Business & Economics
Seoul Invokes “No-Less-Favorable” Clause as U.S. Ties Chip Tariff Relief to Local Investment
On 18 Jan 2026 Seoul opened emergency negotiations with Washington, citing a 2025 joint fact sheet guaranteeing equal treatment, after President Trump’s new AI-chip duties and threats of up to 100 % tariffs put Samsung and SK Hynix at risk unless they expand U.S. manufacturing.
Focusing Facts
- Trump’s 14 Jan 2026 Section 232 proclamation slapped a 25 % tariff on certain AI semiconductors imported for re-export.
- U.S. Commerce Secretary Howard Lutnick warned on 16 Jan 2026 that foreign memory makers could face tariffs “up to 100 %” unless they “build in America.”
- A parallel 2026 U.S.–Taiwan accord grants tariff-free quotas in exchange for at least US$250 billion of Taiwanese chip investment in the U.S., including 2.5× construction-phase capacity imports.
Context
This standoff echoes the 1986 U.S.–Japan Semiconductor Agreement, when Washington used punitive duties to force Tokyo’s firms to shift production and share technology—an early salvo in techno-nationalist trade policy. Four decades later, the target is no longer Japan’s DRAMs but Korean memory and Taiwanese foundry capacity, yet the playbook is similar: weaponize market access to force on-shore manufacturing. The episode highlights a long-running trend toward securitizing supply chains—visible in the 2022 CHIPS Act and now in ad-hoc ‘invest-or-pay’ ultimatums. On a century timescale, the question is whether such bilateral, investment-for-access deals accelerate a de-globalized semiconductor map reminiscent of early-20th-century oil concessions, or backfire by driving allies to diversify away from an unpredictable U.S. market. Either way, Seoul’s appeal to a legal clause underscores how even close allies must lawyer up when industrial policy turns zero-sum.
Perspectives
South Korean domestic media
e.g., The Korea Times, Yonhap News Agency, The Korea Herald, KBS WORLD Radio, Chosun.com — Stress that Seoul will invoke the joint fact-sheet’s “no less favorable” clause to secure Taiwan-level tariff terms and shield Samsung and SK Hynix from any harsher U.S. duties. National-interest framing tends to magnify the threat of U.S. pressure while portraying the Korean government as a proactive defender; coverage largely echoes officials’ talking points and may underplay how far Seoul will actually need to bend on new U.S. investment demands.
International news wires
e.g., CNA, EconoTimes, Devdiscourse — Report that South Korea is negotiating for favorable treatment and that officials expect U.S. AI-chip tariffs to have only a limited impact on Korean memory-chip giants. Straight-wire style leans on government spokespeople and offers little scrutiny, so the economic and geopolitical stakes can seem smaller and more routine than South Korean or critical outlets suggest.

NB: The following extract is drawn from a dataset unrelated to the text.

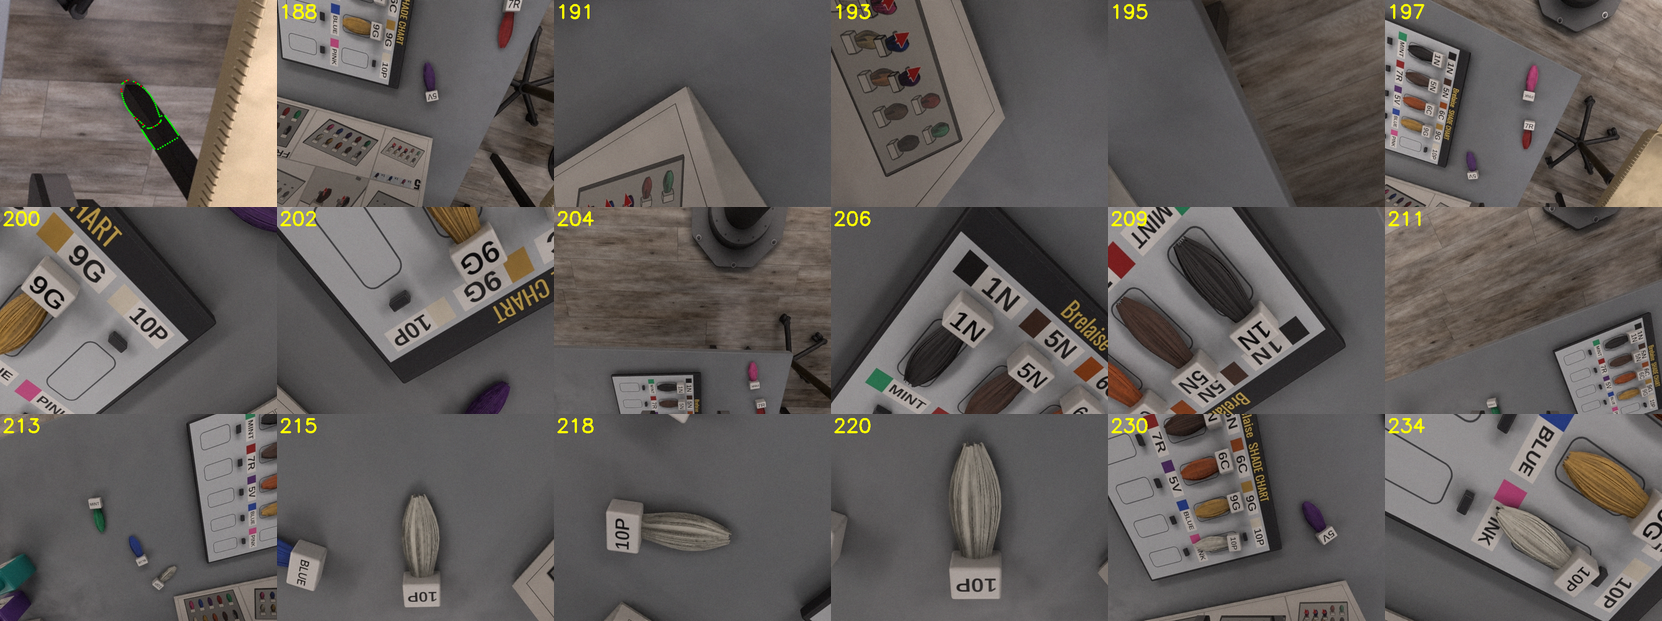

Business & tech outlets highlighting U.S. tariff pressure
e.g., heise online, The Business Times — Emphasize the Trump administration’s hard-ball strategy—threats of 100 % tariffs and demands for hundreds of billions in on-shore investment—framing it as aggressive industrial policy that also ensnares South Korea after Taiwan’s deal. By spotlighting dramatic numbers and tight timelines, these stories can verge on alarmism and implicitly critique U.S. policy, potentially overstating its immediacy or ignoring possible negotiated compromises.